1. "What's the difference between capitalist competition and other kinds of competition." The difference is that, in other kinds of competition, I don't have to play. If I don't want to lose the football match, I just stay home. Can't do that with capitalism. This is really crucial, emboldening there so skimmers will see. If I said, "Slaves are always free to leave the plantation" or "Prisoners are always free to try to escape," you would think I was crazy. But if you say, "You are always free not to participate in the economy," the argument is the same. If I don't participate in the economy, my basic survival is threatened. I can't buy food because I have no money, and if I try to grow or hunt my own food, someone will step in and say I can't do that because I don't have the right to because I don't own the land.

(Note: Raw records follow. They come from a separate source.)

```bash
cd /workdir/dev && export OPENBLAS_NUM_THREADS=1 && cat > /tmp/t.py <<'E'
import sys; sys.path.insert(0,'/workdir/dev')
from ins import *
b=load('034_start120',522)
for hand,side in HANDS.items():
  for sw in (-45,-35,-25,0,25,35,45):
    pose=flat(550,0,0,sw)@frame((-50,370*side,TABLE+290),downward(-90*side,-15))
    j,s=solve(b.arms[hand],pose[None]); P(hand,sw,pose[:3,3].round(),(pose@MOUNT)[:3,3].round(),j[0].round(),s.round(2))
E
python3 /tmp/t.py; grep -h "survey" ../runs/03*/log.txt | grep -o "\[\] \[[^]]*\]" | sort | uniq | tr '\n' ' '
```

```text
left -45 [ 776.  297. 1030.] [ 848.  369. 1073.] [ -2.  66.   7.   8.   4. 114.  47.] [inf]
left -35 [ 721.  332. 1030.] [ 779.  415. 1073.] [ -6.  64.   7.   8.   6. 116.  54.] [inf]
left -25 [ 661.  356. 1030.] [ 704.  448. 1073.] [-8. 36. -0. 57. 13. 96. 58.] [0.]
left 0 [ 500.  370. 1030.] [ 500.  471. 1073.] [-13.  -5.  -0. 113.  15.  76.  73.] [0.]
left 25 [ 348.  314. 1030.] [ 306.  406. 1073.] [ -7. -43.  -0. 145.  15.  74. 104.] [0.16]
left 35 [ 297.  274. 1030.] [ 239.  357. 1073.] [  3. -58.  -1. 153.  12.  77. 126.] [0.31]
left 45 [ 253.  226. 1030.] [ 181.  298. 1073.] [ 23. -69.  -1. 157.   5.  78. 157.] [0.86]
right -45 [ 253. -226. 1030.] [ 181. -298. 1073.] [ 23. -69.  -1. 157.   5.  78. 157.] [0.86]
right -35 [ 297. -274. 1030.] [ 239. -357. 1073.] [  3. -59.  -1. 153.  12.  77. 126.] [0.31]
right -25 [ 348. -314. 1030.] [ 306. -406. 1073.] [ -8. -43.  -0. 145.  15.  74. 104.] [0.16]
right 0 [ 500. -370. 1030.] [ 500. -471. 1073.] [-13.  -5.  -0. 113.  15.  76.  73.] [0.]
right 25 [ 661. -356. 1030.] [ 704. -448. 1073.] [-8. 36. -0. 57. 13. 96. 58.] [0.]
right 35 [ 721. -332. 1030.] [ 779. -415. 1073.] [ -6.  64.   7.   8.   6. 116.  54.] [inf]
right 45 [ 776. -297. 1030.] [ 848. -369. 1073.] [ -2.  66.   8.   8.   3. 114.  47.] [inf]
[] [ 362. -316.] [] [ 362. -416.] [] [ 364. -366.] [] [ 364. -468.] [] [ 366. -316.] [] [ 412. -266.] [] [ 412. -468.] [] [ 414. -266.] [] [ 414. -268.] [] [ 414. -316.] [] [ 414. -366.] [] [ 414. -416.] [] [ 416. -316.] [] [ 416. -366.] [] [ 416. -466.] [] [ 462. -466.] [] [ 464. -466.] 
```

2. "Why is it a problem that people can't afford things that they're 'taught by society to want.'" I think I already addressed this, but briefly: if your parents teach you that you should be successful and make lots of money, but they never teach you how, you'll go crazy. Similarly, in a system where some people necessarily have fewer beans than others and all people are necessarily striving to maximize the number of beans, there will always be some people who simply cannot get what they are taught to want, so there will always be people who go crazy (looting, rioting, terrorism, etc.... not that all looting and terrorism are a product of capitalism, but they are to some extent necessitated by capitalism).
3. "You mean that they throw tantrums because other people won't give them stuff?" Yeah similar to that, like how toddlers throw tantrums when their parents treat them abusively. And yes, I expect society to help create an environment where toddlers will not be subject to such abuses. (And before you say "toddlers can't work for what they want," remember that capitalism in this analogy is the abusive parent because it creates inequality by definition, at least so I've been claiming in this thread.)
4. "Can you provide a source for this claim?" There was a call-in show recently where he was talking about "male energy" in the world, framing the issue as one of live-or-die, hunt-or-be-hunted, etc. I don't have time to find it now, or time to find other examples, but that's the most recent one I can remember. I can come back and find links later.
@Love Prevails - You said, "you could just as well say choosing which friend's house to visit on a friday night is win-lose principle." That would be true if all the other friends whose houses weren't chosen didn't have the option of leaving their houses to get the benefit of the chosen house. If I buy an Apple instead of a Dell, the people from Dell can't show up with their party hats at Apple HQ and get part of the benefit (the profit). In your house example, the non-chosen friends can always just lock up for the night and come party (i.e. get the benefit) at the house I chose.
If anyone isn't bored to tears by this already, this discussion has been extremely useful and interesting for me, I'd love to keep it up. I'm sorry for the absurd length of my posts-- it would take me 3 times as long to cut them down. Thanks for reading!